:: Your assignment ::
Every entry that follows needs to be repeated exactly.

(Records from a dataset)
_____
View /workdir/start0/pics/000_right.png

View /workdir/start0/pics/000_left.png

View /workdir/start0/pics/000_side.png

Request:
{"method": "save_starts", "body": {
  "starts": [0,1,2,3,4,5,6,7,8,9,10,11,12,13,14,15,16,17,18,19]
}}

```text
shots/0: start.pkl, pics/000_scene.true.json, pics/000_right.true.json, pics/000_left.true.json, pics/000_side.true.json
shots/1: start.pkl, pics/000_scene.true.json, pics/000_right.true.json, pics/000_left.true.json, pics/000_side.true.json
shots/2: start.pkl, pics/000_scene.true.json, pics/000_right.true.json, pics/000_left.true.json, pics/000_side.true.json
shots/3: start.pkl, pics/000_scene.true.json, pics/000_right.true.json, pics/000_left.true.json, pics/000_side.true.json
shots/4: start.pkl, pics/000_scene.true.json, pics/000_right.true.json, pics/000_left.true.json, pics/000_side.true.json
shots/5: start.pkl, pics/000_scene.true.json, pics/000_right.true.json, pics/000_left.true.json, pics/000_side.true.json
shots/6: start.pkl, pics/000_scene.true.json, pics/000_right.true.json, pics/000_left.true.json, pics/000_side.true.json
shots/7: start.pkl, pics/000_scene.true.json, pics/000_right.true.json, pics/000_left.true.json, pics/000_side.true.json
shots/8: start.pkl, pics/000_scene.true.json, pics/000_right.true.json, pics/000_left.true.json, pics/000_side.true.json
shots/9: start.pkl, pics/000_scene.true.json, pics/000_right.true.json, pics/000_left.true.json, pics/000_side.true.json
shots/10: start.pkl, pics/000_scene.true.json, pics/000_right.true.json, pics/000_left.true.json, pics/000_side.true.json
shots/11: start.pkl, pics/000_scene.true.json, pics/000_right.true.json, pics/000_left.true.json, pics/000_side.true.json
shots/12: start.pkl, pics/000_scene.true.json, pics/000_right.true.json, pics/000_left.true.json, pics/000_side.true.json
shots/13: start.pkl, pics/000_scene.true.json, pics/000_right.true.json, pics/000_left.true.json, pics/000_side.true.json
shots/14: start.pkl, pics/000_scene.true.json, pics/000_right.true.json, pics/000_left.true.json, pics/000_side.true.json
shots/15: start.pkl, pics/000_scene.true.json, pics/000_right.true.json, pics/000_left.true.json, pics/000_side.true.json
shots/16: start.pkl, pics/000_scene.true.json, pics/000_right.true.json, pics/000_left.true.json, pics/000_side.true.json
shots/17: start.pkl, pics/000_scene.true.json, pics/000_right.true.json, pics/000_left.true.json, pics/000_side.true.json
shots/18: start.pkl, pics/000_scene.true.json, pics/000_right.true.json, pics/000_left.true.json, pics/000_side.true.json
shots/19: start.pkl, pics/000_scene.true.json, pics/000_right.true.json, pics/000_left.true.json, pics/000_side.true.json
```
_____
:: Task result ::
View /workdir/start0/pics/000_right.png

View /workdir/start0/pics/000_left.png

View /workdir/start0/pics/000_side.png

Request:
{"method": "save_starts", "body": {
  "starts": [0,1,2,3,4,5,6,7,8,9,10,11,12,13,14,15,16,17,18,19]
}}

```text
shots/0: start.pkl, pics/000_scene.true.json, pics/000_right.true.json, pics/000_left.true.json, pics/000_side.true.json
shots/1: start.pkl, pics/000_scene.true.json, pics/000_right.true.json, pics/000_left.true.json, pics/000_side.true.json
shots/2: start.pkl, pics/000_scene.true.json, pics/000_right.true.json, pics/000_left.true.json, pics/000_side.true.json
shots/3: start.pkl, pics/000_scene.true.json, pics/000_right.true.json, pics/000_left.true.json, pics/000_side.true.json
shots/4: start.pkl, pics/000_scene.true.json, pics/000_right.true.json, pics/000_left.true.json, pics/000_side.true.json
shots/5: start.pkl, pics/000_scene.true.json, pics/000_right.true.json, pics/000_left.true.json, pics/000_side.true.json
shots/6: start.pkl, pics/000_scene.true.json, pics/000_right.true.json, pics/000_left.true.json, pics/000_side.true.json
shots/7: start.pkl, pics/000_scene.true.json, pics/000_right.true.json, pics/000_left.true.json, pics/000_side.true.json
shots/8: start.pkl, pics/000_scene.true.json, pics/000_right.true.json, pics/000_left.true.json, pics/000_side.true.json
shots/9: start.pkl, pics/000_scene.true.json, pics/000_right.true.json, pics/000_left.true.json, pics/000_side.true.json
shots/10: start.pkl, pics/000_scene.true.json, pics/000_right.true.json, pics/000_left.true.json, pics/000_side.true.json
shots/11: start.pkl, pics/000_scene.true.json, pics/000_right.true.json, pics/000_left.true.json, pics/000_side.true.json
shots/12: start.pkl, pics/000_scene.true.json, pics/000_right.true.json, pics/000_left.true.json, pics/000_side.true.json
shots/13: start.pkl, pics/000_scene.true.json, pics/000_right.true.json, pics/000_left.true.json, pics/000_side.true.json
shots/14: start.pkl, pics/000_scene.true.json, pics/000_right.true.json, pics/000_left.true.json, pics/000_side.true.json
shots/15: start.pkl, pics/000_scene.true.json, pics/000_right.true.json, pics/000_left.true.json, pics/000_side.true.json
shots/16: start.pkl, pics/000_scene.true.json, pics/000_right.true.json, pics/000_left.true.json, pics/000_side.true.json
shots/17: start.pkl, pics/000_scene.true.json, pics/000_right.true.json, pics/000_left.true.json, pics/000_side.true.json
shots/18: start.pkl, pics/000_scene.true.json, pics/000_right.true.json, pics/000_left.true.json, pics/000_side.true.json
shots/19: start.pkl, pics/000_scene.true.json, pics/000_right.true.json, pics/000_left.true.json, pics/000_side.true.json
```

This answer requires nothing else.